Republicans lie down with racist welfare rancher Bundy, wake up with racist fleas
by David Atkins
Welfare rancher and newly minted Republican hero Cliven Bundy made his case on race relations:
“I want to tell you one more thing I know about the Negro,” he said. Mr. Bundy recalled driving past a public-housing project in North Las Vegas, “and in front of that government house the door was usually open and the older people and the kids — and there is always at least a half a dozen people sitting on the porch — they didn’t have nothing to do. They didn’t have nothing for their kids to do. They didn’t have nothing for their young girls to do.
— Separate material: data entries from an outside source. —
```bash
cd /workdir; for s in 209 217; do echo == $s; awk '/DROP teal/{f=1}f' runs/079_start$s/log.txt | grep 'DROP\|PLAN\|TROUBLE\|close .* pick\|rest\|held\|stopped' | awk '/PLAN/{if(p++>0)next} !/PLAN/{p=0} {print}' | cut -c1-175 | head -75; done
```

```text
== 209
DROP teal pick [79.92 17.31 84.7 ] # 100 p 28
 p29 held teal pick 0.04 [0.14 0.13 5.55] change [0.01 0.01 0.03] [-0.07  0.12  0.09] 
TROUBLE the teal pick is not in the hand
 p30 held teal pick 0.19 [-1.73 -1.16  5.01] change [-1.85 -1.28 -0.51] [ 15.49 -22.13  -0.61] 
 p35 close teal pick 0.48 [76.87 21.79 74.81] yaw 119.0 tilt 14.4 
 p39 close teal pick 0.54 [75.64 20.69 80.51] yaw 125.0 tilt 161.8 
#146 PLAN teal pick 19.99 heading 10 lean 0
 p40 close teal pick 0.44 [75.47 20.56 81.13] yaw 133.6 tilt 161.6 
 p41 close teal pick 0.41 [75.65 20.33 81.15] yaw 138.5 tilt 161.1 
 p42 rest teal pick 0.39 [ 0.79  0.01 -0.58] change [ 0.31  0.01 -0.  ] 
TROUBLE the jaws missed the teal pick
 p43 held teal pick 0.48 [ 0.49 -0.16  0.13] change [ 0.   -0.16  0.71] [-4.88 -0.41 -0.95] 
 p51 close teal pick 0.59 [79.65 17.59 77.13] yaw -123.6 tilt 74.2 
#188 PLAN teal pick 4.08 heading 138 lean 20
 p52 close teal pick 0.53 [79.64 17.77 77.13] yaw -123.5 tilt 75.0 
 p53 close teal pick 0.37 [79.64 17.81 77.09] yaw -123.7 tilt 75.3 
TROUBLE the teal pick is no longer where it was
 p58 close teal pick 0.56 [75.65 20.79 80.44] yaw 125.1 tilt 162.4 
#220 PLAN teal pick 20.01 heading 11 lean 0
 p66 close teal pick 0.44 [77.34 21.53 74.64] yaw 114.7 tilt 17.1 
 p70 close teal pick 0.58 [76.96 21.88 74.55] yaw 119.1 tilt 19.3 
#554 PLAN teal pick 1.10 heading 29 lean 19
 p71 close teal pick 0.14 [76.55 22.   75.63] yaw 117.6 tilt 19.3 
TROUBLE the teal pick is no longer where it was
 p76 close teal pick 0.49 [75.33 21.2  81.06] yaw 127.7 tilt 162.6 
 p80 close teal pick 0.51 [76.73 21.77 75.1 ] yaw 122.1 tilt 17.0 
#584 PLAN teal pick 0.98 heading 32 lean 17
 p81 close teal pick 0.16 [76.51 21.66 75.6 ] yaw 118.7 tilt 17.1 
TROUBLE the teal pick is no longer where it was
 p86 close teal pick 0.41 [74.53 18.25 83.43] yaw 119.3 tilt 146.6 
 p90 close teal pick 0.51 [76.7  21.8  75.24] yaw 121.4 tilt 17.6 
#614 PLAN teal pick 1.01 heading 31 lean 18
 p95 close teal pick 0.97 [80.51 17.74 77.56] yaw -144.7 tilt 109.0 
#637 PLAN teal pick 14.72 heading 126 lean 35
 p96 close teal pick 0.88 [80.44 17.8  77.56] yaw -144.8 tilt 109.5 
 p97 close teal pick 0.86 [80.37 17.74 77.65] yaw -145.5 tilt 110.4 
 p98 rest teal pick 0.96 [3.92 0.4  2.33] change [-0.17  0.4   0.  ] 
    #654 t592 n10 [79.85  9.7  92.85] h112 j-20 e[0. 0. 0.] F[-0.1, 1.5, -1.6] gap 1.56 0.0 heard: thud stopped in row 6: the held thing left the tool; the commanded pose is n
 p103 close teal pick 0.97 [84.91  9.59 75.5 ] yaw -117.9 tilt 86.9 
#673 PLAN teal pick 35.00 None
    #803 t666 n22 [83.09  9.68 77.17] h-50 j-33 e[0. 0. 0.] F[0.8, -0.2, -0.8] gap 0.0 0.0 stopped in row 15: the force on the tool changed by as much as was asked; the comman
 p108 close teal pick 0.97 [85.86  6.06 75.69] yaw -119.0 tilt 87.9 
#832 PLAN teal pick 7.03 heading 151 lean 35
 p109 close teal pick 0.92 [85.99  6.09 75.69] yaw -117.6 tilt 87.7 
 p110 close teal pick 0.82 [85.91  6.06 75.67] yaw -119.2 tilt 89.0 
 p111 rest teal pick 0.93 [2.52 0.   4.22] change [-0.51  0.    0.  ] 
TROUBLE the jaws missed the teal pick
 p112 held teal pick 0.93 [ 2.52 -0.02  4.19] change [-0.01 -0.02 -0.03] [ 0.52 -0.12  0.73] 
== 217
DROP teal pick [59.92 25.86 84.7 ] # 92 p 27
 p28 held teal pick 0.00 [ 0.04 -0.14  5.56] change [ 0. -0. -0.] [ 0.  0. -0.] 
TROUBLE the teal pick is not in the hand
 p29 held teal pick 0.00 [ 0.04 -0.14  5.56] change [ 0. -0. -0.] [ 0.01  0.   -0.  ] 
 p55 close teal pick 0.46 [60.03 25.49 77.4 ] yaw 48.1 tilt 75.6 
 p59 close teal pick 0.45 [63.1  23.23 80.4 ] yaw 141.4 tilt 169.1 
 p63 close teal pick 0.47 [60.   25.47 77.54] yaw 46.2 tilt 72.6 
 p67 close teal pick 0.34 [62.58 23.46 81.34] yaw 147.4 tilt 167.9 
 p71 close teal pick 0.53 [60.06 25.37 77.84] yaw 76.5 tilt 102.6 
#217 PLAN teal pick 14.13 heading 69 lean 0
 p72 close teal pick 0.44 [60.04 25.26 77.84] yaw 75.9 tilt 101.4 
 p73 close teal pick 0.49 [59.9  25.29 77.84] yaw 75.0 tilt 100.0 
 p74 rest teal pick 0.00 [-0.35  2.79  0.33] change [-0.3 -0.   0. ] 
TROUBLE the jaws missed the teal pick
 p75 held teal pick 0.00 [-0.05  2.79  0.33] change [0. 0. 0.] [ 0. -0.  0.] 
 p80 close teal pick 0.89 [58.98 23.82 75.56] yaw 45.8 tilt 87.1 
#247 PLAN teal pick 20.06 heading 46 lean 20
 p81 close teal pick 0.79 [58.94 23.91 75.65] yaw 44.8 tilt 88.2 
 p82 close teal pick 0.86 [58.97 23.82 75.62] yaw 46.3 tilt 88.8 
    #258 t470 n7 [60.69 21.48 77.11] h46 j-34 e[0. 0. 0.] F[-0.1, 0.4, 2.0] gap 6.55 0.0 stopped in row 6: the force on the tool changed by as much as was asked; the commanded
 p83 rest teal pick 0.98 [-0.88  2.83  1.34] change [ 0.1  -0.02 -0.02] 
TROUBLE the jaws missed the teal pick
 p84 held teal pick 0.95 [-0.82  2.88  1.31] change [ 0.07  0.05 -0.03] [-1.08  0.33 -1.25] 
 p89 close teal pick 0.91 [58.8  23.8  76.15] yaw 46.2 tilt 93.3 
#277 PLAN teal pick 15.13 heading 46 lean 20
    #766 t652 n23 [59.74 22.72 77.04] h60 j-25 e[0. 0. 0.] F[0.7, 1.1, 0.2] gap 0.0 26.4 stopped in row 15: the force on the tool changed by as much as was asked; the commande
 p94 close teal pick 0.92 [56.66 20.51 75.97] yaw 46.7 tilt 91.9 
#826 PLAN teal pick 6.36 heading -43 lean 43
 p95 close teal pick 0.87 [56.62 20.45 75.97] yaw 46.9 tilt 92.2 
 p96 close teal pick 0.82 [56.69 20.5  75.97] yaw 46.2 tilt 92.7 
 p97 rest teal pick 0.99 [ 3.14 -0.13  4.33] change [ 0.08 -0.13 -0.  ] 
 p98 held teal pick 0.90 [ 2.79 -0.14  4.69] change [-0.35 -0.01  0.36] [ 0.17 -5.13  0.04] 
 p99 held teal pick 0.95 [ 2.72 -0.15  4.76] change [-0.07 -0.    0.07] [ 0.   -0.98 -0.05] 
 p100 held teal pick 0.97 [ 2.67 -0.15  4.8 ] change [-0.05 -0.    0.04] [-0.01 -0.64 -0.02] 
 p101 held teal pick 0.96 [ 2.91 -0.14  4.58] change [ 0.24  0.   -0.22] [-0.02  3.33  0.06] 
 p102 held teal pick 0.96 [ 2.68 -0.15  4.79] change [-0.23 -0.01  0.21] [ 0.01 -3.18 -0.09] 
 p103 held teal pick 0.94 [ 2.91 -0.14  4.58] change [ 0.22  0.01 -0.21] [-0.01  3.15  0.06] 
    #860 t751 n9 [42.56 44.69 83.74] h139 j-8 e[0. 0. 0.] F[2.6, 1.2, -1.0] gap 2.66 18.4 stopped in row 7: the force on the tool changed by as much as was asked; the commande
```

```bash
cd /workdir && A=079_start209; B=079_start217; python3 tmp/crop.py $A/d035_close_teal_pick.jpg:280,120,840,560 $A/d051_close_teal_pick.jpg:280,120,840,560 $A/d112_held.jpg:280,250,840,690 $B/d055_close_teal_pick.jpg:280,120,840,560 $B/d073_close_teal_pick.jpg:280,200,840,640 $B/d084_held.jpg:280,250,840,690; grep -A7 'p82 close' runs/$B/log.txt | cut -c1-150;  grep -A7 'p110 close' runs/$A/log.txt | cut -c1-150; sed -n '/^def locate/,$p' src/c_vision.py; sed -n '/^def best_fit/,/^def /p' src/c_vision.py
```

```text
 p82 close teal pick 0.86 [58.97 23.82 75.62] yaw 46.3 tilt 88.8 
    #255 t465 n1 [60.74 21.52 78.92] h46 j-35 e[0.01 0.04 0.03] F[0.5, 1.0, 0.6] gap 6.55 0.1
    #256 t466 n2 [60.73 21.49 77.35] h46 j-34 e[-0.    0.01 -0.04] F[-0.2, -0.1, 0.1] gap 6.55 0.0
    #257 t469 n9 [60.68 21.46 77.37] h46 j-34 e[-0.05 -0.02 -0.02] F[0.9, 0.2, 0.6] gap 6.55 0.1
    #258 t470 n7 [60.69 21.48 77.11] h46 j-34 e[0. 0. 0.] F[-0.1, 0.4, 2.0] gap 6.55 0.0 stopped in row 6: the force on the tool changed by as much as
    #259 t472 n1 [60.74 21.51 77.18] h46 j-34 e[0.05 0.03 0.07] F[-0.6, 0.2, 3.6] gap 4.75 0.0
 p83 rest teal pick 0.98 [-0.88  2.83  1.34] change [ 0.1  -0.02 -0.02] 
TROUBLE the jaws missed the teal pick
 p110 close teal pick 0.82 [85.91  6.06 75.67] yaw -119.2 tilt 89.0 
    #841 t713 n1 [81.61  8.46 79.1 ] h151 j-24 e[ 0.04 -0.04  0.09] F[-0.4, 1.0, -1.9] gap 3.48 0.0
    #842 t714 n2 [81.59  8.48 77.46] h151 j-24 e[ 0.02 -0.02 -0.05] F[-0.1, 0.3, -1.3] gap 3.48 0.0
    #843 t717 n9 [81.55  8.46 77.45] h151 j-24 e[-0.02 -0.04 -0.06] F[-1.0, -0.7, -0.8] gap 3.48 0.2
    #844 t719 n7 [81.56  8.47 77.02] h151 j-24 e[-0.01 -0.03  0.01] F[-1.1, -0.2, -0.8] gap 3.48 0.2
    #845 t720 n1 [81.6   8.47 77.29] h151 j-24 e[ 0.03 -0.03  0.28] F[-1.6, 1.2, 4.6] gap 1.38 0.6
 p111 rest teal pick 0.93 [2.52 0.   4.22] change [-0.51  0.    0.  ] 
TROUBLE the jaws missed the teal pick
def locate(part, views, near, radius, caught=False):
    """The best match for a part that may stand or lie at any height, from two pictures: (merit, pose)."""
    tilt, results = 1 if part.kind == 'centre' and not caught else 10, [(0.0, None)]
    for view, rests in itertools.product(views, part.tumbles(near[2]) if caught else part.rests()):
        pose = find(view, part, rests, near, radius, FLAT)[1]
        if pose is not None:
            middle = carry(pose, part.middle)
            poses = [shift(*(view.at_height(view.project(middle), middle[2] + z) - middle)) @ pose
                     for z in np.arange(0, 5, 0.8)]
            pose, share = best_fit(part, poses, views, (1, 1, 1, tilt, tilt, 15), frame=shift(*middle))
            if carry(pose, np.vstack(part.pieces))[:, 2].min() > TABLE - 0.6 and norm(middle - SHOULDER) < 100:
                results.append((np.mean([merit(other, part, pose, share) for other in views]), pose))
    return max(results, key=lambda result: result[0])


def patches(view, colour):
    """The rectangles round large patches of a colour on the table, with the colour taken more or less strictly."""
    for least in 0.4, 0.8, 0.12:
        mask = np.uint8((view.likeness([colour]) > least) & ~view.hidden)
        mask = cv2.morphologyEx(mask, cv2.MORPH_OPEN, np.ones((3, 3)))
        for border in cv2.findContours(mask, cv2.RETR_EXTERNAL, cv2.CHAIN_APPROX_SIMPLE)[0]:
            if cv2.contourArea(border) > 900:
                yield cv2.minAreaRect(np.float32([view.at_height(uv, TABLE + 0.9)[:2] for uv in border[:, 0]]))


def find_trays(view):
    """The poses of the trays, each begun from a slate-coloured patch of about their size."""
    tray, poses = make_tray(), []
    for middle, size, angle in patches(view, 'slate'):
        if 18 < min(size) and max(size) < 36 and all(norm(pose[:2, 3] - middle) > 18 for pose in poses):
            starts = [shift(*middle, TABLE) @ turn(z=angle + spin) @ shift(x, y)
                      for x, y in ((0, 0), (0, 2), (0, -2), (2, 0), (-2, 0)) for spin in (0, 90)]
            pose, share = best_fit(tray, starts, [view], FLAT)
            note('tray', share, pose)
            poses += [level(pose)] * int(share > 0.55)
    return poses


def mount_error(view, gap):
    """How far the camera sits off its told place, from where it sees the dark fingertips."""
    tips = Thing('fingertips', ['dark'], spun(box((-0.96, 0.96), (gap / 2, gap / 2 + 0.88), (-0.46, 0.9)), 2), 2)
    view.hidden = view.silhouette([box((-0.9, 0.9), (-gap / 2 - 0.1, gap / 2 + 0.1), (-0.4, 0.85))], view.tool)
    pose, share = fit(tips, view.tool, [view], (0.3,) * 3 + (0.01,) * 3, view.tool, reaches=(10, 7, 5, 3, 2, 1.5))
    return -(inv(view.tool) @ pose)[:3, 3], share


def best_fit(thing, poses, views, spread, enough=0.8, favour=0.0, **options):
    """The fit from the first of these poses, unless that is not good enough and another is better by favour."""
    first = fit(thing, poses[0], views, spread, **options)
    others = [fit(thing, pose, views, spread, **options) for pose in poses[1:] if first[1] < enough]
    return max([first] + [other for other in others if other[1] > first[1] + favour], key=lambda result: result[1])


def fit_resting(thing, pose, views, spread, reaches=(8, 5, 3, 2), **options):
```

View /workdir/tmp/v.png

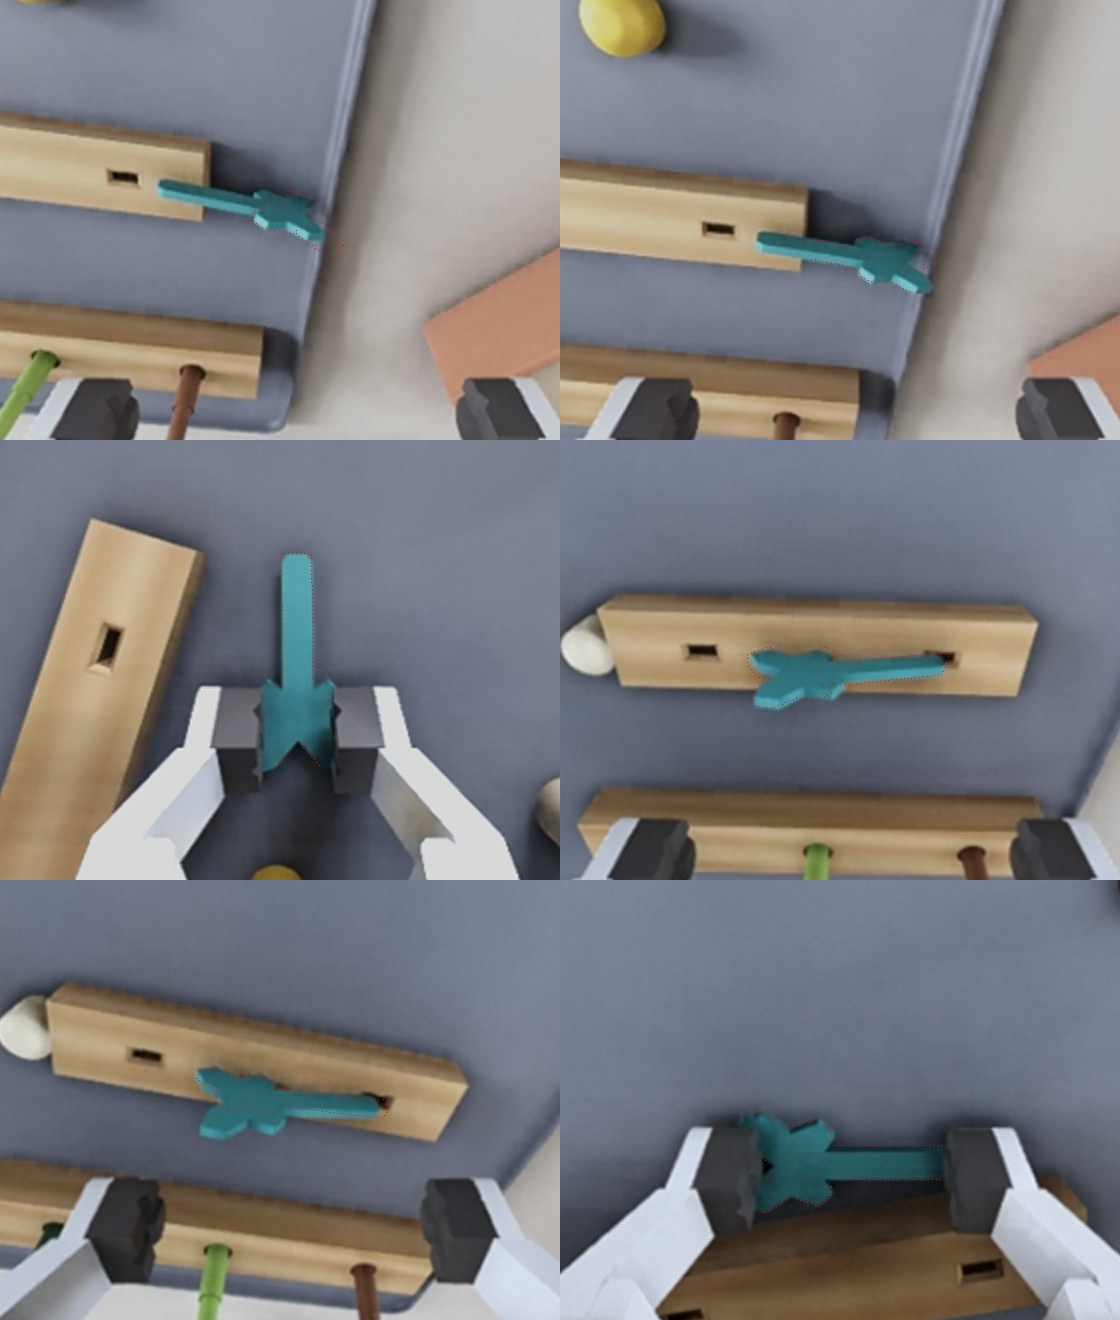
“And because they were basically on government subsidy, so now what do they do?” he asked. “They abort their young children, they put their young men in jail, because they never learned how to pick cotton. And I’ve often wondered, are they better off as slaves, picking cotton and having a family life and doing things, or are they better off under government subsidy? They didn’t get no more freedom. They got less freedom.”
Now the Republican politicians who cozied up to Bundy are suddenly backing away:
he remarks brought about a quick rebuke from Chandler Smith, a spokesperson for Sen. Dean Heller (R-NV). Heller had previously called Bundy and his supporters “patriots” for their actions and challenged Senate Majority Leader Harry Reid’s (D-NV) description of them as “domestic terrorists.”
Smith told the Times that Heller “completely disagrees with Mr. Bundy’s appalling and racist statements, and condemns them in the most strenuous way.”
Bundy’s speech also seemingly derailed Texas Attorney General Greg Abbott’s (R) apparent attempt to link his gubernatorial campaign to the Bunkerville camp; Abbott had allegedly written a letter to the BLM accusing it of “threatening” to seize land along the Red River in northern Texas.
But after being contacted regarding the rancher’s “Negro” remarks, a spokesperson for Abbott was quoted as saying that Abbott’s letter “was regarding a dispute in Texas and is in no way related to the dispute in Nevada.”
But it’s not as if Bundy’s rhetoric isn’t just a less veiled and coded form of mainstream Republican rhetoric. Herman Cain, E.W. Jackson, Rush Limbaugh, Ann Coulter and many others have all described government subsidies for the poor as a “plantation” oppressing minorities.
Let’s not forget GOP darling Paul Ryan’s take on race relations, either:
We have got this tailspin of culture, in our inner cities in particular, of men not working and just generations of men not even thinking about working or learning the value and the culture of work, and so there is a real culture problem here that has to be dealt with…you need to get involved, you need to get involved yourself, whether through a good mentor program or some religious charity, whatever it is to make a difference. And that’s how we resuscitate our culture.
Republican politicians will try to distance themselves from Bundy, but it’s too late. Bundy really does speak for the conservative base, and uses the same arguments as most of the GOP’s most popular politicians and talking heads. He just uses more honest and forthright language to describe his racist beliefs.